Recombinant Human Olfactory receptor 4F5 (OR4F5)

What is OR4F5 and what is its role in olfactory signaling?

OR4F5 (Olfactory Receptor Family 4 Subfamily F Member 5) is a protein-coding gene that produces an olfactory receptor protein. Olfactory receptors like OR4F5 interact with odorant molecules in the nose to initiate neuronal responses that trigger the perception of smell . These receptors are members of a large family of G-protein-coupled receptors (GPCRs) arising from single coding-exon genes .

The OR4F5 protein features a 7-transmembrane domain structure shared with many neurotransmitter and hormone receptors, responsible for the recognition and G protein-mediated transduction of odorant signals . The olfactory receptor gene family is the largest in the human genome, highlighting the complexity of our sense of smell.

When an odorant binds to OR4F5, it triggers a conformational change in the receptor, activating associated G proteins and initiating a signaling cascade that ultimately leads to action potential generation in olfactory sensory neurons.

What is the genomic location and structure of the OR4F5 gene?

The OR4F5 gene is located on the short arm of chromosome 1 at position p36.33 (1p36.33) . This region is at the terminal end of chromosome 1, with the gene spanning from position 65419 to 71585 on chromosome 1 (NC_000001.11) .

The gene structure consists of 3 exons in total . This genomic organization is particularly notable as OR4F5 is one of the first genes on chromosome 1, making it an interesting subject for studies on chromosome structure and evolution.

How should recombinant OR4F5 be stored and handled in the laboratory?

Proper storage and handling of recombinant OR4F5 protein is essential to maintain its stability and functional integrity:

Critical handling considerations include:

• Avoid repeated freezing and thawing cycles, as this leads to protein denaturation and activity loss

• Prepare working aliquots to minimize freeze-thaw cycles

• When working with antibodies against OR4F5, store at -20°C for long-term (one year) or at 4°C for short-term use (up to one month)

These storage conditions are designed to minimize protein degradation and maintain the functional integrity of the recombinant protein for experimental applications.

What experimental applications are suitable for studying OR4F5 function?

Several experimental applications are appropriate for investigating OR4F5 function, with selection depending on your specific research questions:

When designing OR4F5 experiments, consider challenges associated with expressing functional olfactory receptors in heterologous systems, including proper trafficking to the cell membrane and coupling to appropriate G proteins. The observed molecular weight (72 kDa) differs significantly from the calculated weight (34.2 kDa) , suggesting post-translational modifications that may affect functional studies.

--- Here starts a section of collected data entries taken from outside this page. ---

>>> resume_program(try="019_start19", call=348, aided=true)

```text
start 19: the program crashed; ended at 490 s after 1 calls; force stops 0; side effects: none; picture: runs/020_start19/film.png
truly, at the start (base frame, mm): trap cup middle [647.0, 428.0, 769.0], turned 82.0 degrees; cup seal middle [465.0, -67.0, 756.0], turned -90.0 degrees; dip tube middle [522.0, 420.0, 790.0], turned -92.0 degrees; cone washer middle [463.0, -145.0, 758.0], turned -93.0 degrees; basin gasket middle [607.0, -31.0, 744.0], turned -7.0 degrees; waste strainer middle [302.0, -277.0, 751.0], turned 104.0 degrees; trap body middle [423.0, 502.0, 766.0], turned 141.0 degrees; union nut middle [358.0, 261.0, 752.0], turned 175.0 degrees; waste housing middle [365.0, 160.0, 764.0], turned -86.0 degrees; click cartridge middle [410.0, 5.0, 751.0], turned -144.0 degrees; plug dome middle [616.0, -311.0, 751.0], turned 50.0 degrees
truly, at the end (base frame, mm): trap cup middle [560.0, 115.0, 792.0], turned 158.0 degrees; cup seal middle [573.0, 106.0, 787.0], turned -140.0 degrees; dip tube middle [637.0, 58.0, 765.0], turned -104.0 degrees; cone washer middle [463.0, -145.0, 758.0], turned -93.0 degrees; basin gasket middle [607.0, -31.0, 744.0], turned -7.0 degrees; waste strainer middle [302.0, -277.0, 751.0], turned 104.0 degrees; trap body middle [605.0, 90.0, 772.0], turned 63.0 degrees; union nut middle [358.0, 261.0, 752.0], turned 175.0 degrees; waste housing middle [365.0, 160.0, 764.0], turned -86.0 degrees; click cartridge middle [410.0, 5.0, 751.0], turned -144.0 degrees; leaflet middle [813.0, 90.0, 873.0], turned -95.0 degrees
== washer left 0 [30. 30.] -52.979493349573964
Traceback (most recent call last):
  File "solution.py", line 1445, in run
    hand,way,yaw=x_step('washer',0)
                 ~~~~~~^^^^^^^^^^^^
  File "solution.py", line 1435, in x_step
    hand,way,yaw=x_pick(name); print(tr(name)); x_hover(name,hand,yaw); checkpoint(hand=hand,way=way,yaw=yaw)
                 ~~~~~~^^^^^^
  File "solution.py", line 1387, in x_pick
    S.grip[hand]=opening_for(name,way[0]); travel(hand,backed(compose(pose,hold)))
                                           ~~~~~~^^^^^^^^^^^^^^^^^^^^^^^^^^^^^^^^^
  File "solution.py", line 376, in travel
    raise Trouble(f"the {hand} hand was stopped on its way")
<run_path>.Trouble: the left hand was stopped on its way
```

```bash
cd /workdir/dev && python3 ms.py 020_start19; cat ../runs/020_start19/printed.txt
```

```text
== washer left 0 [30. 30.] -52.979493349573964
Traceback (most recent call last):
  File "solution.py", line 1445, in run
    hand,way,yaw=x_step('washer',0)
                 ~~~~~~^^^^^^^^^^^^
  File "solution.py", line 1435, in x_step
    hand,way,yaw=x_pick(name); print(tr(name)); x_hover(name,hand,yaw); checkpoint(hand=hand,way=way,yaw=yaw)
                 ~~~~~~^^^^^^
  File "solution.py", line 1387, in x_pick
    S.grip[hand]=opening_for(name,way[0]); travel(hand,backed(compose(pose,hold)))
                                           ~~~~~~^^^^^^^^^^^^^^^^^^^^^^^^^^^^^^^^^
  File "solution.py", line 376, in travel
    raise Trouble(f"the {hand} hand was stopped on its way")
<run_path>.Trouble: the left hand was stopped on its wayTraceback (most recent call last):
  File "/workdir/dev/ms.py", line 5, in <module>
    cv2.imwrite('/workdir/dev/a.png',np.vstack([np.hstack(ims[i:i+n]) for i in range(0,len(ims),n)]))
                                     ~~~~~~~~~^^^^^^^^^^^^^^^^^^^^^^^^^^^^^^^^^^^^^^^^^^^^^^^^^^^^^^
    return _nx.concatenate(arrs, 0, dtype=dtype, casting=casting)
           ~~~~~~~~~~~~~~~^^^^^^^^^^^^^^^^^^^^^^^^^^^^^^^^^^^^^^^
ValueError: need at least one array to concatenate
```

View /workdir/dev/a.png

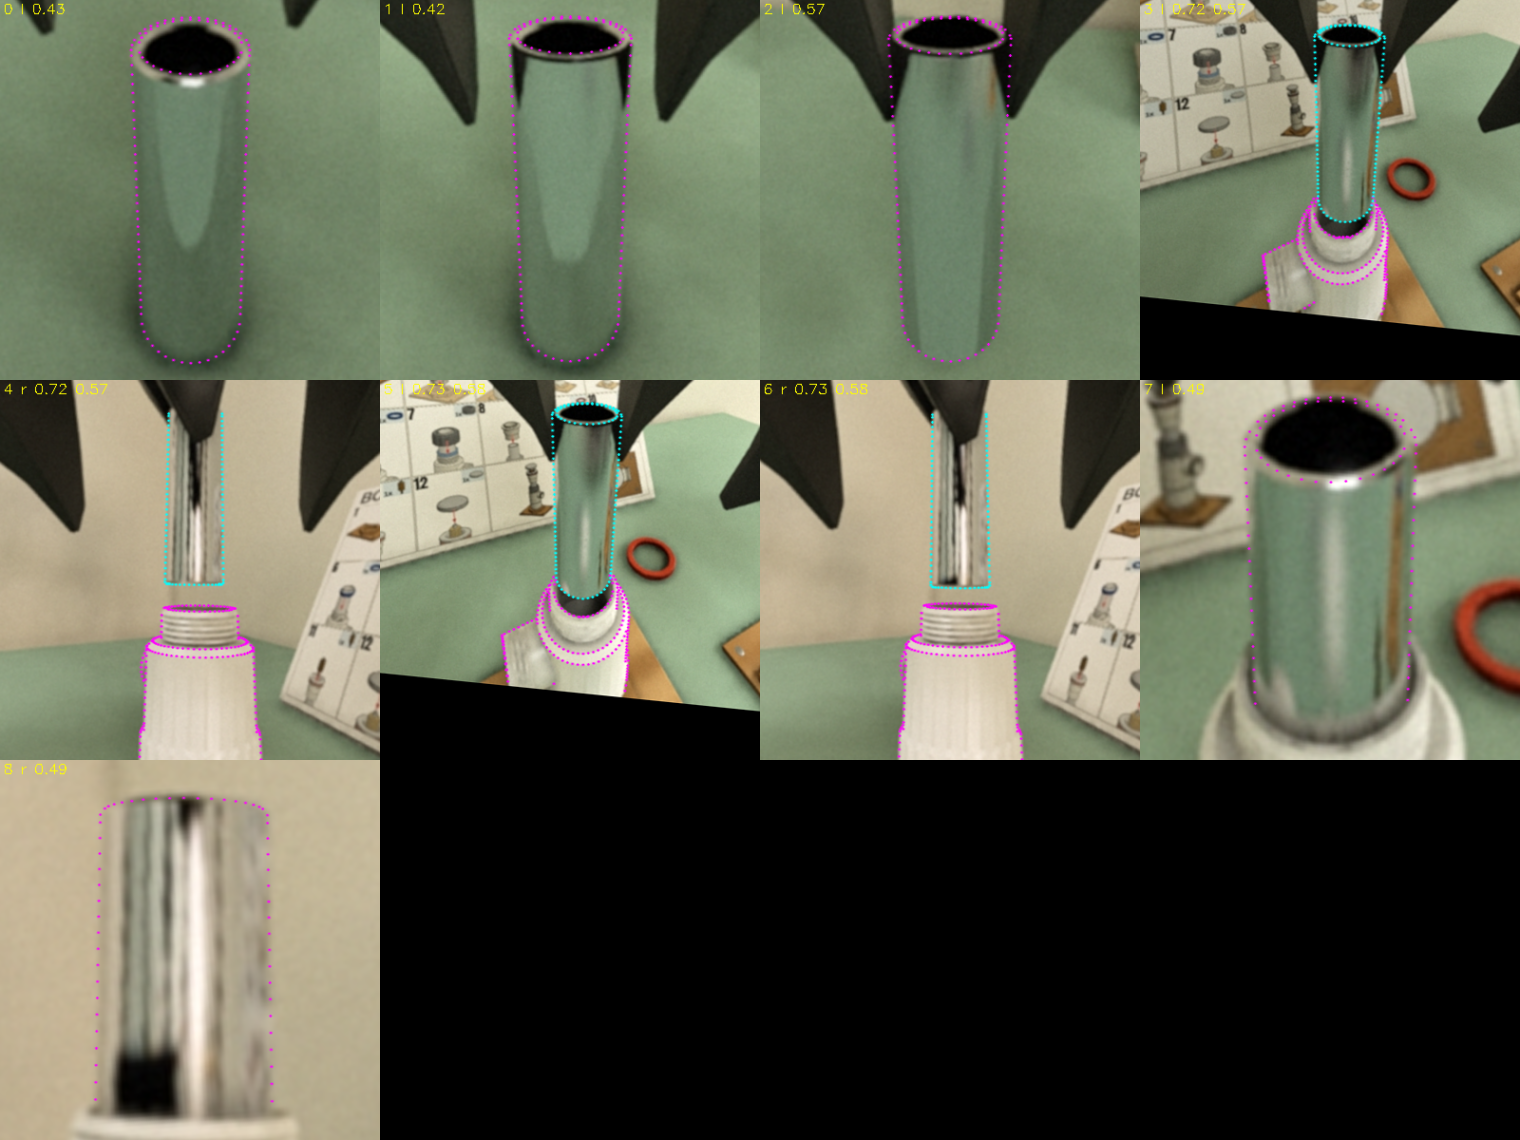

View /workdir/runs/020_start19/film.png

How can antibodies against OR4F5 be validated for research applications?

Thorough validation of OR4F5 antibodies is critical to ensure experimental reliability and reproducibility:

Special consideration should be given to the potential cross-reactivity between OR4F5 and closely related family members OR4F4 and OR4F17, as commercial antibodies may recognize all three proteins . This cross-reactivity may be advantageous or problematic depending on your specific research question.

What are the challenges in expressing recombinant olfactory receptors in heterologous systems?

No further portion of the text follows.